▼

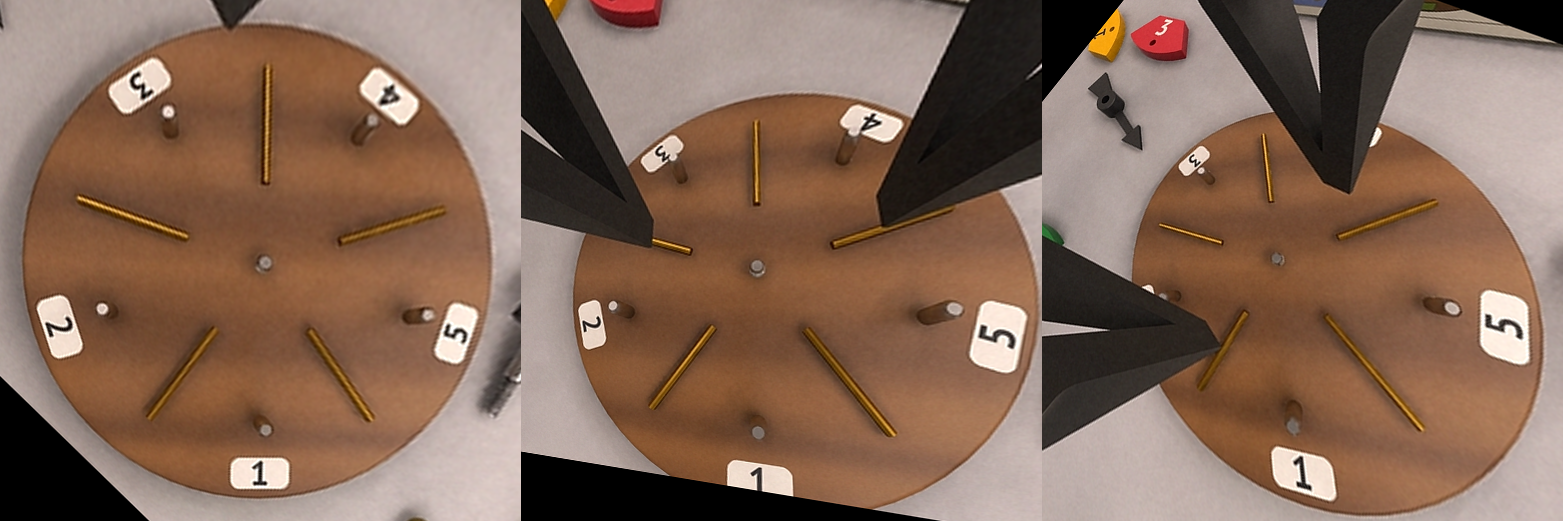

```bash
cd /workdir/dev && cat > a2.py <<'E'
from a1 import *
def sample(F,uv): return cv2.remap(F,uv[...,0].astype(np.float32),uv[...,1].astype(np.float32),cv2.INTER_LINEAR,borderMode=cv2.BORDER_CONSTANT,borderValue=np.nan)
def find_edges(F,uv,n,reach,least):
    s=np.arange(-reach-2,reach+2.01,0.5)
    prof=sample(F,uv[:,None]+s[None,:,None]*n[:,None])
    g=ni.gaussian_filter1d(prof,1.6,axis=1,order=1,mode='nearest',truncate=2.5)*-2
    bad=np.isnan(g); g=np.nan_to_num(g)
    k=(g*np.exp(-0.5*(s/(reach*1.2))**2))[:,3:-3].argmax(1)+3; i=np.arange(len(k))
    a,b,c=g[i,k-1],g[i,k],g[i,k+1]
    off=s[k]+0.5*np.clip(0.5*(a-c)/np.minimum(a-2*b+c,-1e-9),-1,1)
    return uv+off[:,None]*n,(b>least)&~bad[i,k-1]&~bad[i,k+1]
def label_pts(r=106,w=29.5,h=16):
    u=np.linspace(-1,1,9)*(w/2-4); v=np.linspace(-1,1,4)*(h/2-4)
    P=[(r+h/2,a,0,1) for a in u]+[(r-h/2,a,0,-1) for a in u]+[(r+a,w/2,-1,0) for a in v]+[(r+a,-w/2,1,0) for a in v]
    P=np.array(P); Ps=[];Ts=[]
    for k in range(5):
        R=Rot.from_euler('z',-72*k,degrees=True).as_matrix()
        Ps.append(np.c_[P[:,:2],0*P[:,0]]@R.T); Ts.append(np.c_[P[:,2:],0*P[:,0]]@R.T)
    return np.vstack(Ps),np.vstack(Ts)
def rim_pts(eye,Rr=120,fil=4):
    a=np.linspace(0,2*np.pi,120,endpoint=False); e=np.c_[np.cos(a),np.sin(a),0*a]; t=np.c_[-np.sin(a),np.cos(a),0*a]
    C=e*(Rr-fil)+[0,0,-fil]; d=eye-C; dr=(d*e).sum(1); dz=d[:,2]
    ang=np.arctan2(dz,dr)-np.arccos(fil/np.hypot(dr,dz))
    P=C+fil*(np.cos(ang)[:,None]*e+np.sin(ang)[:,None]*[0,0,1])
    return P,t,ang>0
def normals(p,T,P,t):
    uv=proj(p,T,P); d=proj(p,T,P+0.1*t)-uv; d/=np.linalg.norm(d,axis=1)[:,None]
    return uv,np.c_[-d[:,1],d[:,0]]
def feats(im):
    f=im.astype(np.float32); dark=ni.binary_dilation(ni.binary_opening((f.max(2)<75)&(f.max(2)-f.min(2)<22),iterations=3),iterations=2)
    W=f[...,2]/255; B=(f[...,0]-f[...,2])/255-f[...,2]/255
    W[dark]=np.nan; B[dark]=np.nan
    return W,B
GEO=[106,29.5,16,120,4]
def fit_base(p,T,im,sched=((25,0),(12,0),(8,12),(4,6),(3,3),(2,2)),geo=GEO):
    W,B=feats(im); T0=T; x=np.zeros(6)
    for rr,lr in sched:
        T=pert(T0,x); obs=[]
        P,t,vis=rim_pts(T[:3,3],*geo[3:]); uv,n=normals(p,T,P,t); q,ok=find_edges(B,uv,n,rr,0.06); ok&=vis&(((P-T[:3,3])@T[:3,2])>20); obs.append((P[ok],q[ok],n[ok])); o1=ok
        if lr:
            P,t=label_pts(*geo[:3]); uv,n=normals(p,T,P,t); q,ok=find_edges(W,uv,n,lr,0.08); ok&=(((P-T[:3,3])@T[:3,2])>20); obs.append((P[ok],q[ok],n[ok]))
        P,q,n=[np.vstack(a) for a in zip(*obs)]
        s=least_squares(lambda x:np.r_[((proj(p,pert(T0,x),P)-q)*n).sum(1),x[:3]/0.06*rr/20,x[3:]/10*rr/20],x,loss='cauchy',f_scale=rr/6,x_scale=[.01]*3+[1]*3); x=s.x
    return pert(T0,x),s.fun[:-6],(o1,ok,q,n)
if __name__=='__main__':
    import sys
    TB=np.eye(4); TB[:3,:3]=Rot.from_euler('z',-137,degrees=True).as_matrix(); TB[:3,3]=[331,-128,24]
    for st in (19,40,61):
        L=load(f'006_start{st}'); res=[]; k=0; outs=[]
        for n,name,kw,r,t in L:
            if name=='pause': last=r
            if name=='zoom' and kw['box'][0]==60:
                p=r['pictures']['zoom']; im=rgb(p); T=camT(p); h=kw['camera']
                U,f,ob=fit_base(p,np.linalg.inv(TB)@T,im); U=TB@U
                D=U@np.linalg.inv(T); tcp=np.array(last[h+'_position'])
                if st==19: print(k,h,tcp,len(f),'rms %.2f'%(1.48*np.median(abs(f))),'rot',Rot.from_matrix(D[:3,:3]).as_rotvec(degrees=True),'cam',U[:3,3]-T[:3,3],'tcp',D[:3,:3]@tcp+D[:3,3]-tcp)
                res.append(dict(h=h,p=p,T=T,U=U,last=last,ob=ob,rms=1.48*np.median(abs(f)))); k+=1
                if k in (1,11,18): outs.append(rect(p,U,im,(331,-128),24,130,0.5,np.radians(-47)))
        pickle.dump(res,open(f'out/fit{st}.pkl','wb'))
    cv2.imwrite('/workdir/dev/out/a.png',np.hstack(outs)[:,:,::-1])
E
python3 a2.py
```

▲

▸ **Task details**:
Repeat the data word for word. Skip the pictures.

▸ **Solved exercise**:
```bash
cd /workdir/dev && cat > a2.py <<'E'
from a1 import *
def sample(F,uv): return cv2.remap(F,uv[...,0].astype(np.float32),uv[...,1].astype(np.float32),cv2.INTER_LINEAR,borderMode=cv2.BORDER_CONSTANT,borderValue=np.nan)
def find_edges(F,uv,n,reach,least):
    s=np.arange(-reach-2,reach+2.01,0.5)
    prof=sample(F,uv[:,None]+s[None,:,None]*n[:,None])
    g=ni.gaussian_filter1d(prof,1.6,axis=1,order=1,mode='nearest',truncate=2.5)*-2
    bad=np.isnan(g); g=np.nan_to_num(g)
    k=(g*np.exp(-0.5*(s/(reach*1.2))**2))[:,3:-3].argmax(1)+3; i=np.arange(len(k))
    a,b,c=g[i,k-1],g[i,k],g[i,k+1]
    off=s[k]+0.5*np.clip(0.5*(a-c)/np.minimum(a-2*b+c,-1e-9),-1,1)
    return uv+off[:,None]*n,(b>least)&~bad[i,k-1]&~bad[i,k+1]
def label_pts(r=106,w=29.5,h=16):
    u=np.linspace(-1,1,9)*(w/2-4); v=np.linspace(-1,1,4)*(h/2-4)
    P=[(r+h/2,a,0,1) for a in u]+[(r-h/2,a,0,-1) for a in u]+[(r+a,w/2,-1,0) for a in v]+[(r+a,-w/2,1,0) for a in v]
    P=np.array(P); Ps=[];Ts=[]
    for k in range(5):
        R=Rot.from_euler('z',-72*k,degrees=True).as_matrix()
        Ps.append(np.c_[P[:,:2],0*P[:,0]]@R.T); Ts.append(np.c_[P[:,2:],0*P[:,0]]@R.T)
    return np.vstack(Ps),np.vstack(Ts)
def rim_pts(eye,Rr=120,fil=4):
    a=np.linspace(0,2*np.pi,120,endpoint=False); e=np.c_[np.cos(a),np.sin(a),0*a]; t=np.c_[-np.sin(a),np.cos(a),0*a]
    C=e*(Rr-fil)+[0,0,-fil]; d=eye-C; dr=(d*e).sum(1); dz=d[:,2]
    ang=np.arctan2(dz,dr)-np.arccos(fil/np.hypot(dr,dz))
    P=C+fil*(np.cos(ang)[:,None]*e+np.sin(ang)[:,None]*[0,0,1])
    return P,t,ang>0
def normals(p,T,P,t):
    uv=proj(p,T,P); d=proj(p,T,P+0.1*t)-uv; d/=np.linalg.norm(d,axis=1)[:,None]
    return uv,np.c_[-d[:,1],d[:,0]]
def feats(im):
    f=im.astype(np.float32); dark=ni.binary_dilation(ni.binary_opening((f.max(2)<75)&(f.max(2)-f.min(2)<22),iterations=3),iterations=2)
    W=f[...,2]/255; B=(f[...,0]-f[...,2])/255-f[...,2]/255
    W[dark]=np.nan; B[dark]=np.nan
    return W,B
GEO=[106,29.5,16,120,4]
def fit_base(p,T,im,sched=((25,0),(12,0),(8,12),(4,6),(3,3),(2,2)),geo=GEO):
    W,B=feats(im); T0=T; x=np.zeros(6)
    for rr,lr in sched:
        T=pert(T0,x); obs=[]
        P,t,vis=rim_pts(T[:3,3],*geo[3:]); uv,n=normals(p,T,P,t); q,ok=find_edges(B,uv,n,rr,0.06); ok&=vis&(((P-T[:3,3])@T[:3,2])>20); obs.append((P[ok],q[ok],n[ok])); o1=ok
        if lr:
            P,t=label_pts(*geo[:3]); uv,n=normals(p,T,P,t); q,ok=find_edges(W,uv,n,lr,0.08); ok&=(((P-T[:3,3])@T[:3,2])>20); obs.append((P[ok],q[ok],n[ok]))
        P,q,n=[np.vstack(a) for a in zip(*obs)]
        s=least_squares(lambda x:np.r_[((proj(p,pert(T0,x),P)-q)*n).sum(1),x[:3]/0.06*rr/20,x[3:]/10*rr/20],x,loss='cauchy',f_scale=rr/6,x_scale=[.01]*3+[1]*3); x=s.x
    return pert(T0,x),s.fun[:-6],(o1,ok,q,n)
if __name__=='__main__':
    import sys
    TB=np.eye(4); TB[:3,:3]=Rot.from_euler('z',-137,degrees=True).as_matrix(); TB[:3,3]=[331,-128,24]
    for st in (19,40,61):
        L=load(f'006_start{st}'); res=[]; k=0; outs=[]
        for n,name,kw,r,t in L:
            if name=='pause': last=r
            if name=='zoom' and kw['box'][0]==60:
                p=r['pictures']['zoom']; im=rgb(p); T=camT(p); h=kw['camera']
                U,f,ob=fit_base(p,np.linalg.inv(TB)@T,im); U=TB@U
                D=U@np.linalg.inv(T); tcp=np.array(last[h+'_position'])
                if st==19: print(k,h,tcp,len(f),'rms %.2f'%(1.48*np.median(abs(f))),'rot',Rot.from_matrix(D[:3,:3]).as_rotvec(degrees=True),'cam',U[:3,3]-T[:3,3],'tcp',D[:3,:3]@tcp+D[:3,3]-tcp)
                res.append(dict(h=h,p=p,T=T,U=U,last=last,ob=ob,rms=1.48*np.median(abs(f)))); k+=1
                if k in (1,11,18): outs.append(rect(p,U,im,(331,-128),24,130,0.5,np.radians(-47)))
        pickle.dump(res,open(f'out/fit{st}.pkl','wb'))
    cv2.imwrite('/workdir/dev/out/a.png',np.hstack(outs)[:,:,::-1])
E
python3 a2.py
```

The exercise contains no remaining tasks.